Morris, who spent most of his 18 years in the majors with the Detroit Tigers, said he's proud of his rising vote total because neither he nor any of the teams he played on has mounted a formal campaign for his election. It means, he said, that writers, on their own, are coming around, even if statistics leave him in a gray area.

"Numbers are great, but you can make them into anything you want them to be," he said. "There's no number for measuring what you meant to your manager. Go ask any current manager what it meant to have a guy on his staff who, almost every game, was going to pitch into the seventh, eighth or ninth inning. To pitch 20 complete games a year. There's no number to measure what that means to a team, and to a staff, over the course of a season."

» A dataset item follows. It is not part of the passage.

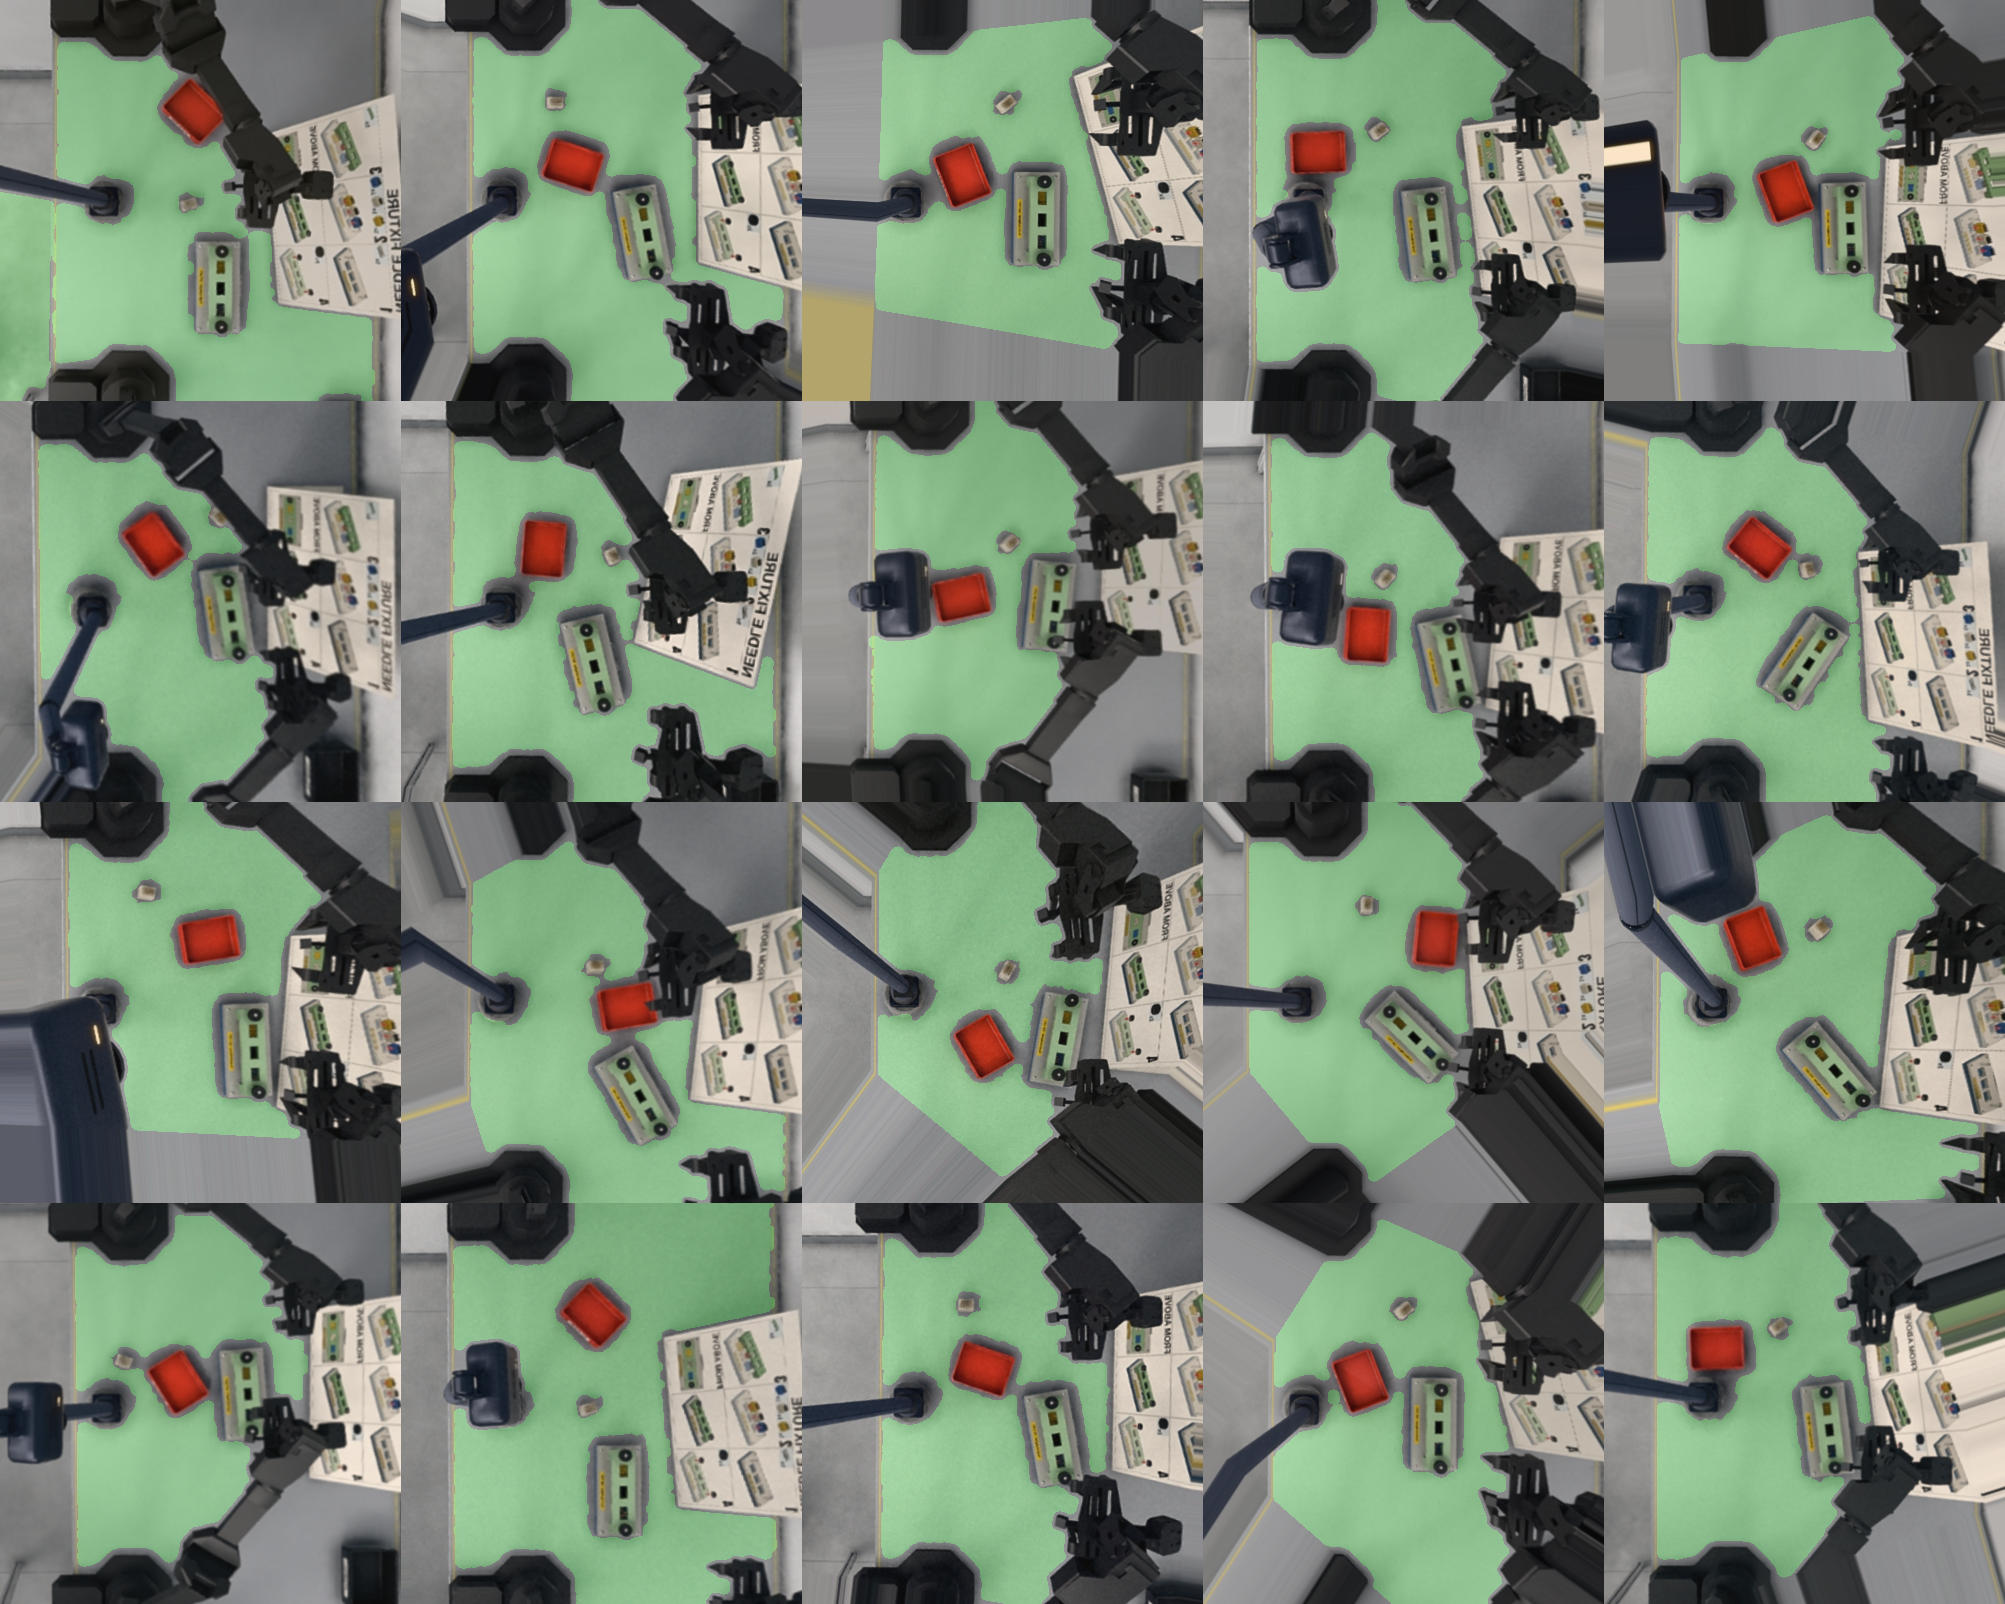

Well, there might be one number: How did the team fare? Morris was the No. 1 pitcher on three World Series champions -- Detroit in 1984, the Twins in 1991 and Toronto in 1992. Many of those who support Morris base their conviction on what is known as eye appeal, a criterion Morris clearly favors.

"What did you see with the naked eye?" he said.

"That's usually the way you pick a bride. I don't think any woman is going to be too pleased if you ask her to step on a scale, to check her numbers."

Heart and soul

A Hall of Famer? Morris would love to be elected, but even now, so close, he's not begging for votes. A man who admits he had a bad case of "self-centeredness and selfishness" as a player because of his life's purpose -- "win the next game" -- now sounds almost zen-like in his philosophy.

He's become a grandparent, owned a ranch, done baseball broadcasting and now works for MLB.com. Along the way, he says, he's learned to appreciate what he calls "the journey," and these 14 years on the ballot have been nothing if not a journey.

Life, he said, has taught him that you don't get everything you want, "no matter how much you want them." And so he'll let others debate his statistics, content in his belief that numbers alone will never tell the whole story of his career.

"What's in your heart?" Morris said.

"I played the game with my heart and soul, and gave everything I could. And what was in my soul was to win the next game, and I did pretty good at that."